For many companies, dealing with big data is a significant challenge. Already the largest component of online traffic, the explosive growth in online video is expected to continue.
The most recent Cisco Visual Network Index reported that:
“The combination of all forms of video will continue to exceed 90% of all global consumer internet traffic and by 2014 nearly half of it will be high-definition video…” and “Video-on-demand traffic will triple by 2015. The amount of VoD traffic in 2015 will be equivalent to 3 billion DVDs per month.”
Spyk Software is an Australian based software development & consulting company. Founded in 2008, the company consults to the media industry with experience developing large scale web and mobile applications. Clients include the Seven Network and Pacific Magazines.

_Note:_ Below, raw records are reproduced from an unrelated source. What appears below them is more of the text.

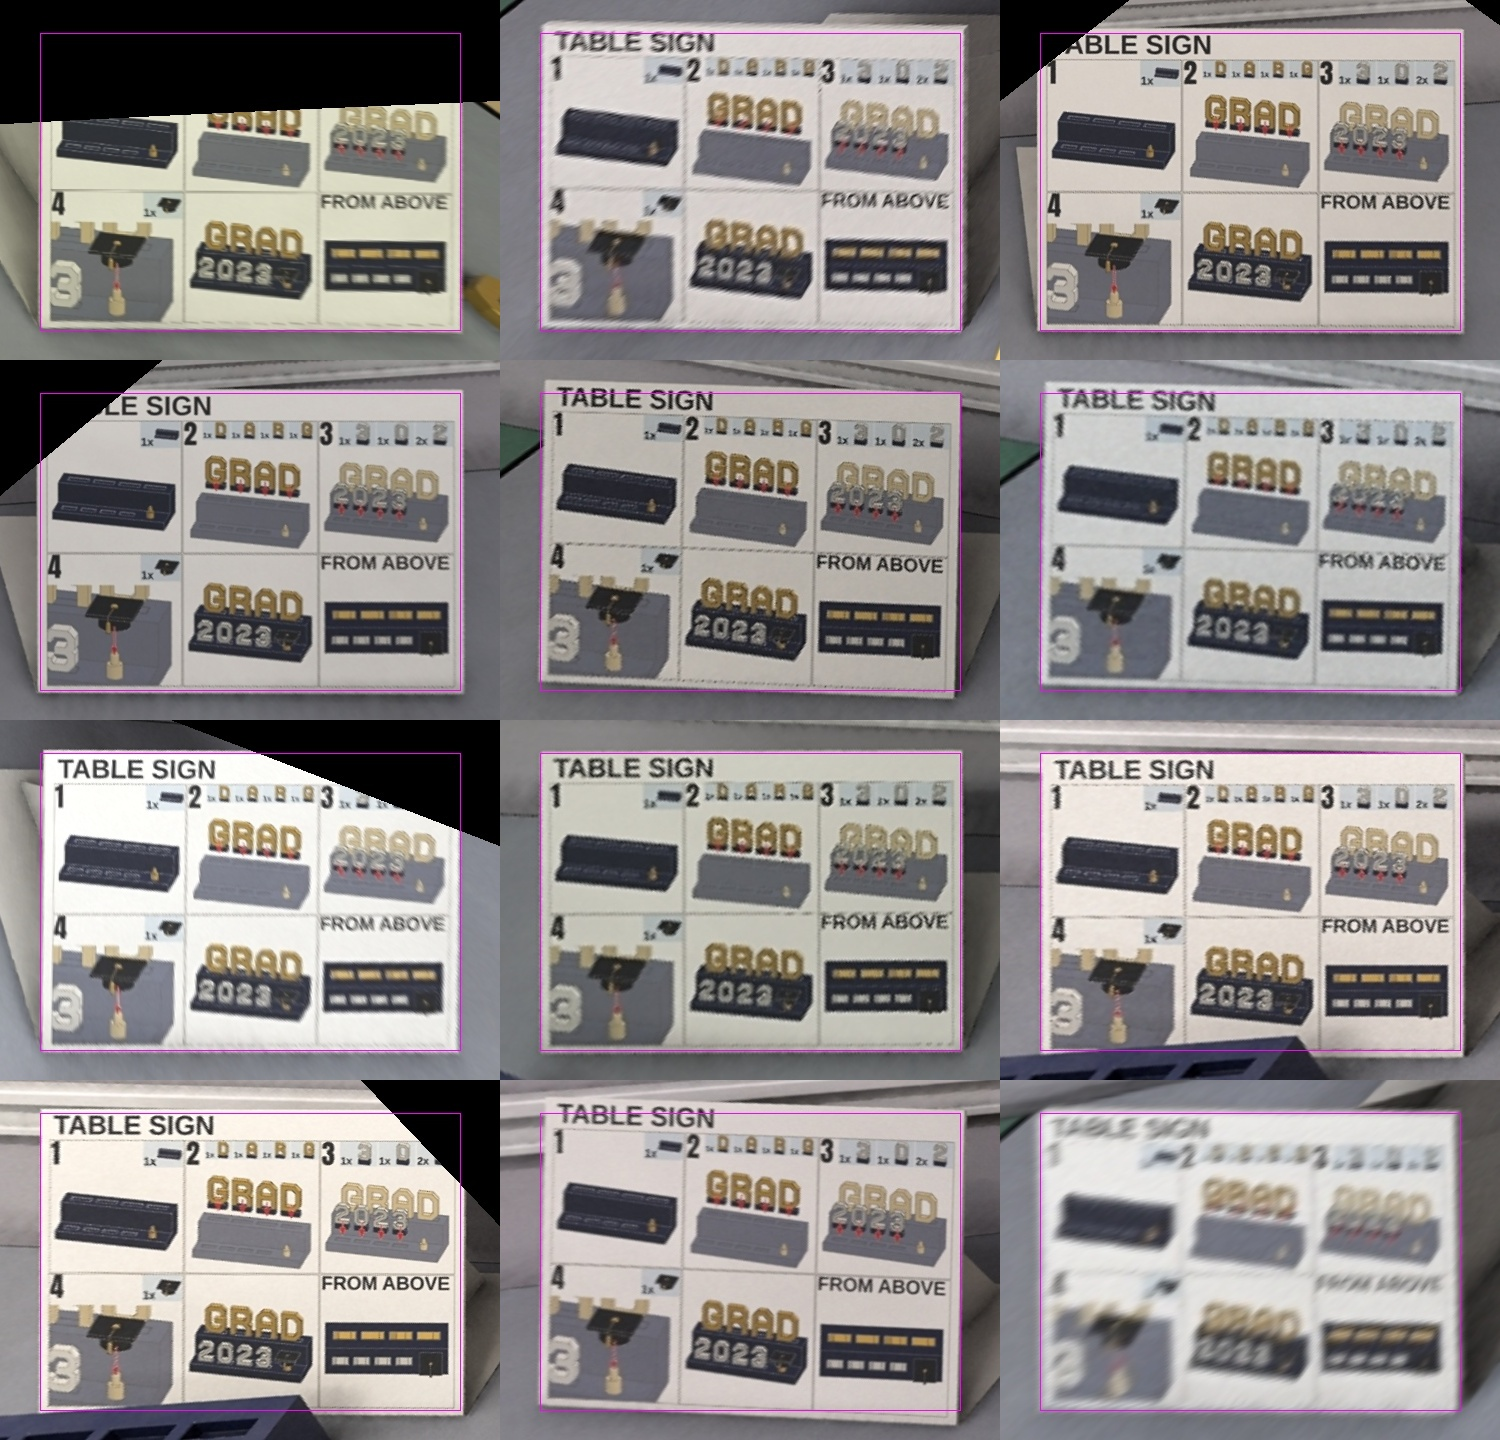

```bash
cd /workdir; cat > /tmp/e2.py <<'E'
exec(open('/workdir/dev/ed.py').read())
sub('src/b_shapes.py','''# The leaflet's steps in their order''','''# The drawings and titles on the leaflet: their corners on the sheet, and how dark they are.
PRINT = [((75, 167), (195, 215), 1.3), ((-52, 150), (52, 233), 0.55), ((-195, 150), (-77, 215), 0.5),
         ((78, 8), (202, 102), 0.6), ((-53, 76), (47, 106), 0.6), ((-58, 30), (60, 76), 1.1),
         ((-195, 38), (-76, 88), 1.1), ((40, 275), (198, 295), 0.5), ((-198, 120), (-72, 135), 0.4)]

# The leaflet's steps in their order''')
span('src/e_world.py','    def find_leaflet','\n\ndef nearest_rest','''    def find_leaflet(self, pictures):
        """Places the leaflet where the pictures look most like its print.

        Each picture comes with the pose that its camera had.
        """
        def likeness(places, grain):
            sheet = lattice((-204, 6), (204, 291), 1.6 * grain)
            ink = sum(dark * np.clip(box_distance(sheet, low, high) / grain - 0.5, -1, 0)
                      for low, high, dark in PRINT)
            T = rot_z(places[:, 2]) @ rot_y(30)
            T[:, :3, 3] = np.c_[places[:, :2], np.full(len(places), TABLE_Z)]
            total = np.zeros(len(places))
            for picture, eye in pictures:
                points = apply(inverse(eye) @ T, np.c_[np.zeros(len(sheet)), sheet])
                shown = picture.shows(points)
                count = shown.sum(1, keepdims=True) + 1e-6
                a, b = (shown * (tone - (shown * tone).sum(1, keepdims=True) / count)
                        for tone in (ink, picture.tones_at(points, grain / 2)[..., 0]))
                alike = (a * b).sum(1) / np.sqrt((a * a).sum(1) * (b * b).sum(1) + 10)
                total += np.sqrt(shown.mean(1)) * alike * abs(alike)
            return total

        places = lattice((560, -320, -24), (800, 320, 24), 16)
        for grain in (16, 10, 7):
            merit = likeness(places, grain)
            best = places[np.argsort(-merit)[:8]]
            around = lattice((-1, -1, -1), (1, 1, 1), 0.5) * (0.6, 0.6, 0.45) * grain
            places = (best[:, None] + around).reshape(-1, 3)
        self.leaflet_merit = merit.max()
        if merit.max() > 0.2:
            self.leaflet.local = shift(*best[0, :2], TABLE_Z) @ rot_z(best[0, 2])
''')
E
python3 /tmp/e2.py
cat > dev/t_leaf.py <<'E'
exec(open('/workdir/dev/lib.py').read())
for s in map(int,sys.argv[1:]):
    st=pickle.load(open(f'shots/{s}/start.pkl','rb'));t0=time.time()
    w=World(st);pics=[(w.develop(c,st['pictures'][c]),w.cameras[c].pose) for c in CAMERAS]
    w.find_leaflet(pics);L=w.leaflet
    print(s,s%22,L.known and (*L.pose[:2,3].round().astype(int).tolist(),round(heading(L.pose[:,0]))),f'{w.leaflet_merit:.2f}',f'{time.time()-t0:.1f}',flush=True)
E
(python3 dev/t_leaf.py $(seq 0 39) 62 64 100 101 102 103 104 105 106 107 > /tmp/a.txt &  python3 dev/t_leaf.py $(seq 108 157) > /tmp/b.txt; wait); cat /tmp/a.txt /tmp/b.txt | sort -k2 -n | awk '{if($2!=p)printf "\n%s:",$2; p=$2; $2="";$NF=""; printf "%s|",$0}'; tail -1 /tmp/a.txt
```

During CeBIT Australia 2012, Spyk Software announced the global availability of Gomi, the first Australian-developed cloud video encoding service. Gomi is a scalable encoding platform capable of converting large quantities of video into the ideal formats for delivery to web and mobile devices.
Gomi will allow customers to get their video content to market faster. Using highly optimised encoding formats, it will reduce subsequent delivery costs and improve end-user experience.
Gomi CEO Tim Kremer told us that:
“For the best experience, online video needs to be converted into multiple versions, tailored to the devices and connection speed of your users”
Featuring a powerful developer API, Gomi allows you to automate your video encoding work?ows. Media can be securely transferred over the internet or delivered on hard drives; quickly encoded, and delivered to customer’s servers or CDN ready for delivery. Cloud video encoding is cheaper and gets the job done faster
According to Tim Kremer:
“Most companies find video encoding internally is technically challenging and very expensive. Often specialists babysit the encoding process and infrastructure that is underutilized today can’t keep up with demand tomorrow”.
“If you are receiving video from users or other 3rd parties you want to keep it up in the cloud rather than downloading it to internal infrastructure and re-uploading it. Meanwhile internal content only needs to be uploaded once, and then additional versions can be created in the cloud”.
Gomi’s cloud-based distributed encoding technology quickly responds to demand, automatically provisioning additional processing power as needed. Companies most likely to benefit from the Gomi service include Online Video Platforms, OTT Broadcasters, IPTV providers, CDNs & anyone publishing their own video.
For Australian customers, cloud video encoding is expected to bene?t from the rollout of the National Broadband Network.